Region-based Network for Yoga Pose Estimation with Discriminative Fine-Tuning Optimization


  • Shilpa Gite Symbiosis Institute of Technology, SIT, Pune, Maharashtra, 412115
  • Deepak T. Mane Vishwakarma Institute of Technology, SIT, Pune, Maharashtra, 412115
  • Vijay Mane Vishwakarma Institute of Technology, SIT, Pune, Maharashtra, 412115
  • Sunil Kale Vishwakarma Institute of Information Technology, Pune-411048, Maharashtra, India
  • Prashant Dhotre MIT Art, Design and Technology University, Pune- 412201,Maharashtra, India


Yoga pose estimation, region-based network, CNN RCNN deep-learning, optimization


Pose estimation of human activity recognition has been a keen area of interest in augmented reality experiences, gaming and robotics, animations, behavioral analysis, and more.
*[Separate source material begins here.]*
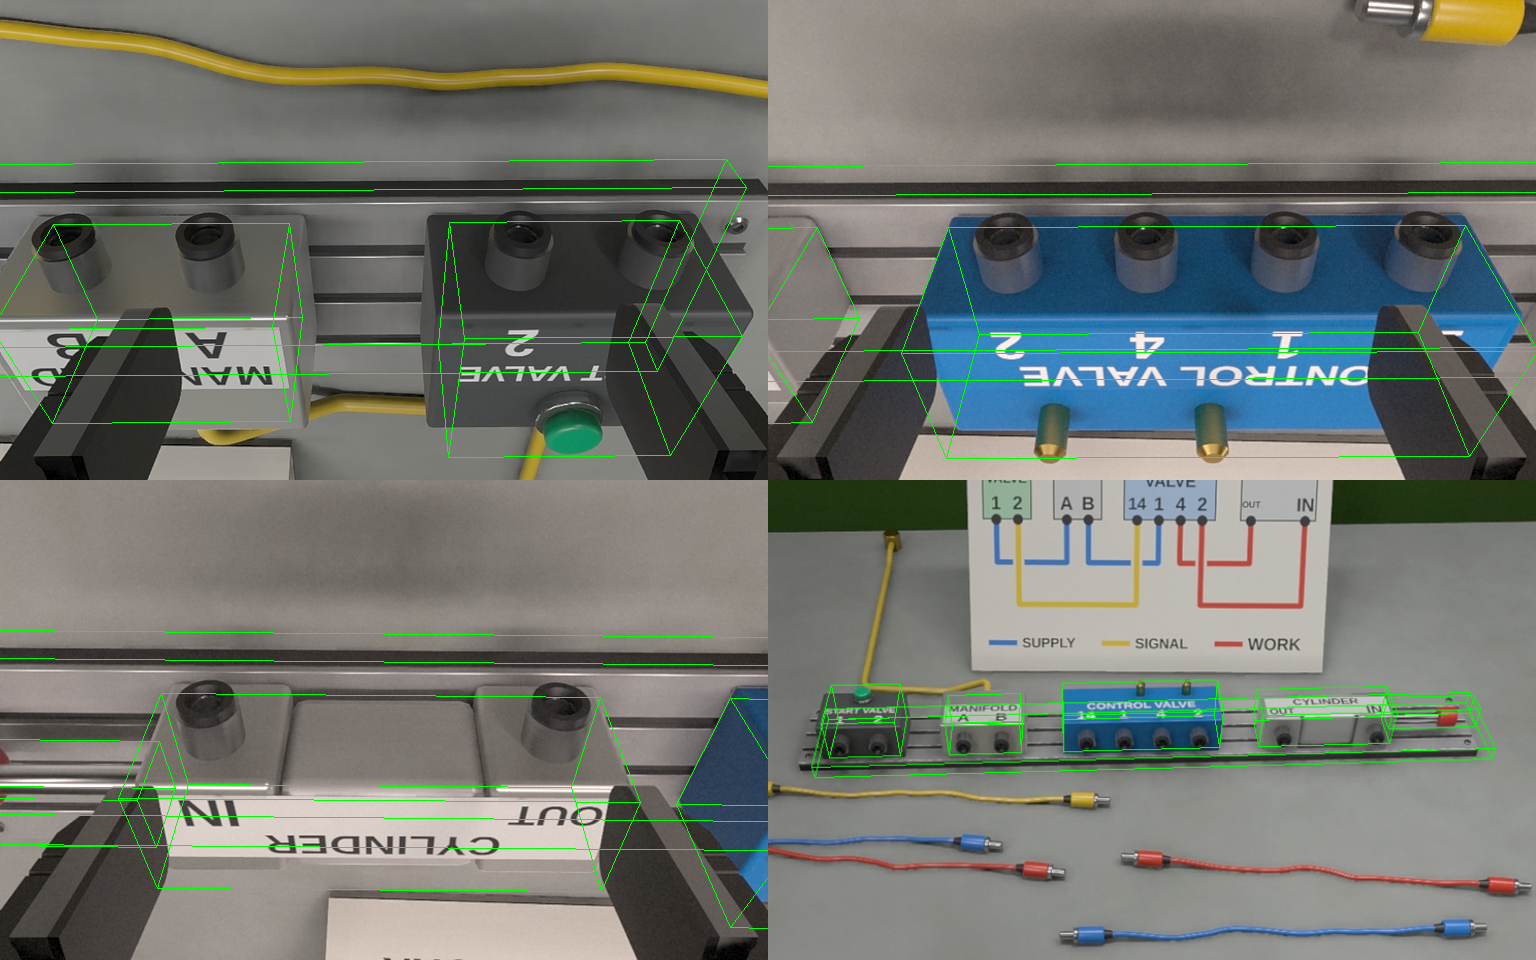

One such exciting variant of pose estimation in the field of health and science is yoga pose estimation. This paper explores yoga pose estimation using deep learning networks. The research aims to build a system for estimating   45 different complex yoga asanas from 11,000 images using deep learning algorithms. This system is built using a Region-based Convolutional Neural Network (RCNN) to estimate the joints in the body, followed by a Convolutional Neural Network (CNN) for classifying the poses. The model is trained using the Yoga-82 (hierarchically labeled) dataset, a new dataset with complex pose variations mainly designed for hierarchical labeling. Next, it highlights the pose estimation task through ResNet models followed by an optimization algorithm, which increases the accuracy by 10%. The resultant accuracy is 90.5% for the ResNet50 model. Finally, it provides a solution for overlapping yoga poses, multi-person, in-air, and non-conventional poses using a dense network of 17 critical points for analysis and prediction.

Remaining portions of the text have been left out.